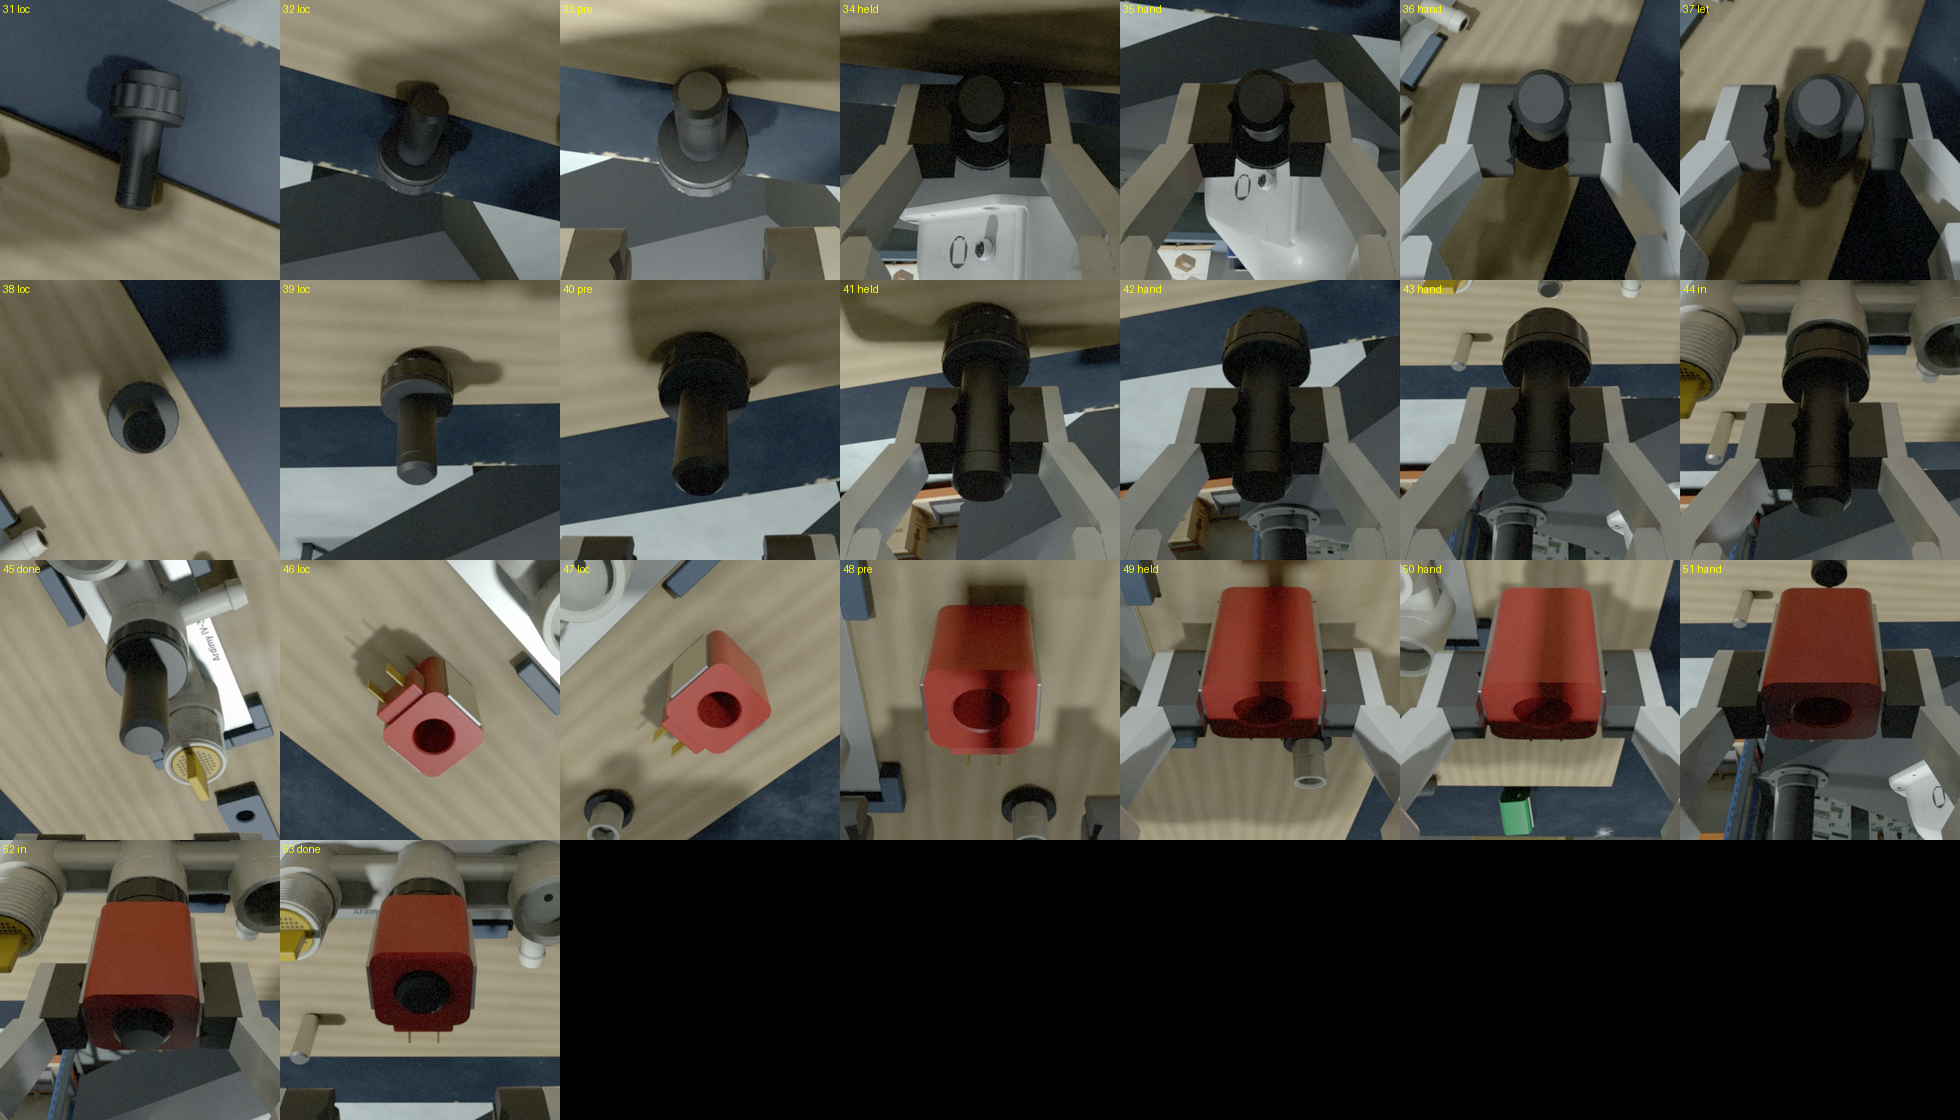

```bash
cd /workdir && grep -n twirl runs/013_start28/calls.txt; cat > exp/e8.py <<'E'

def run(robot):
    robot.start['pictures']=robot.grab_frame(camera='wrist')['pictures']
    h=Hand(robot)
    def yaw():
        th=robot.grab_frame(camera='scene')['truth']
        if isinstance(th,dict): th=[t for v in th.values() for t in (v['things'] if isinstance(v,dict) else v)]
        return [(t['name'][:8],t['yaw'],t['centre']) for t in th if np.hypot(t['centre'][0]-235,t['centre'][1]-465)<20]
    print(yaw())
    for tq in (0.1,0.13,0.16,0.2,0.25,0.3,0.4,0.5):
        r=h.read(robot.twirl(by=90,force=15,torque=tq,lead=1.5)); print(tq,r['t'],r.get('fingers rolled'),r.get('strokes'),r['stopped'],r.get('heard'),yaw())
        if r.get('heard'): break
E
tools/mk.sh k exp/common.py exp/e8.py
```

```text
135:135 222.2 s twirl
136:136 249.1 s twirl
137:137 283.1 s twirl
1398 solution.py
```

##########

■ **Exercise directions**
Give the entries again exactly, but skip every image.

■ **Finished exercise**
```bash
cd /workdir && grep -n twirl runs/013_start28/calls.txt; cat > exp/e8.py <<'E'

def run(robot):
    robot.start['pictures']=robot.grab_frame(camera='wrist')['pictures']
    h=Hand(robot)
    def yaw():
        th=robot.grab_frame(camera='scene')['truth']
        if isinstance(th,dict): th=[t for v in th.values() for t in (v['things'] if isinstance(v,dict) else v)]
        return [(t['name'][:8],t['yaw'],t['centre']) for t in th if np.hypot(t['centre'][0]-235,t['centre'][1]-465)<20]
    print(yaw())
    for tq in (0.1,0.13,0.16,0.2,0.25,0.3,0.4,0.5):
        r=h.read(robot.twirl(by=90,force=15,torque=tq,lead=1.5)); print(tq,r['t'],r.get('fingers rolled'),r.get('strokes'),r['stopped'],r.get('heard'),yaw())
        if r.get('heard'): break
E
tools/mk.sh k exp/common.py exp/e8.py
```

```text
135:135 222.2 s twirl
136:136 249.1 s twirl
137:137 283.1 s twirl
1398 solution.py
```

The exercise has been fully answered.